Краски вокруг меня были настолько яркими, что глаза уставали от них, и я видел все как бы выгоревшим от полуденного солнца, обесцвеченным, размытым. Зато запахи и звуки приобрели особенную ясность, отчетливость, силу.

…запах расплавленной смолы, которую варили где-то за моей спиной, для того чтобы засмолить дно рассохшейся шаланды, и запах самого костра, йодистый запах — гниющих водорослей, мидий, рыбьей чешуи — смешивались со звуками плотничьего фуганка, с шарканьем снимавшего длинные кудрявые стружки с сосновой тесины, и я понимал, что это — где-то за моей спиной — плотники строят новую шаланду.
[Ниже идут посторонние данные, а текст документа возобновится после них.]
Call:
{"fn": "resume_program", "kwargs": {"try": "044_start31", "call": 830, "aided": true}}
К этим звукам примешивались пронзительно-визгливые крики чаек, а также удары весел проплывающей недалеко мимо меня лодки с небольшим железным якорем — кошкой — на носу и возгласы купальщиц, болтающих ногами в мелкой воде.

Иногда я видел папу в полотняной блузе с ременным поясом, который нагибался, разыскивая плоские камешки — особые ланжероновские камешки, накаленные солнцем, — и, размахнувшись мальчишеским движением, ловко пускал их рикошетом, и они, подпрыгивая по морщинам мелкой воды, уносились из поля моего зрения, производя все убыстряющееся шлепанье, вызывающее в воображении нечто вроде изгиба тела ящерицы, позвонков ее хвоста, которую я недавно видел на скале, поросшей дерезой с сиротски лиловыми цветочками.

Где-то вдалеке басом прогудел пароход.

Ручьи пота текли по моему лицу, и я не мог их вытереть. Распаренное тело, сжатое со всех сторон песком, изнемогало от сладостной спеленатости. Наконец мама посмотрела на часики, и я понял, что сейчас меня вынут из песка. Полусонного, мама извлекла меня из горячей кучи, вытерла полотенцем мое сырое тельце, надела на меня пикейное платьице и соломенную шляпку, а папа выкопал из мокрого прибрежного песка бутылку молока, с приятным звуком открыл пробку и дал мне попить прямо из горлышка.

Потом папа взял меня на руки и понес в гору, а мама шла сзади и щекотала пальцами мою сырую горячую шейку и время от времени целовала мои ушки — то одно, то другое попеременно, — а я молчаливо улыбался этой материнской ласке, доставлявшей мне неописуемое наслаждение.

…Так мы возвращались домой на Базарную…

Когда мы поднялись в гору по пологому ланжероновскому спуску, то папа поставил меня на тротуар, и дальше до самого дома я уже шел самостоятельно, держась одной рукой за папу, а другой за маму и помаленьку топая своими башмачками по плиткам лавы.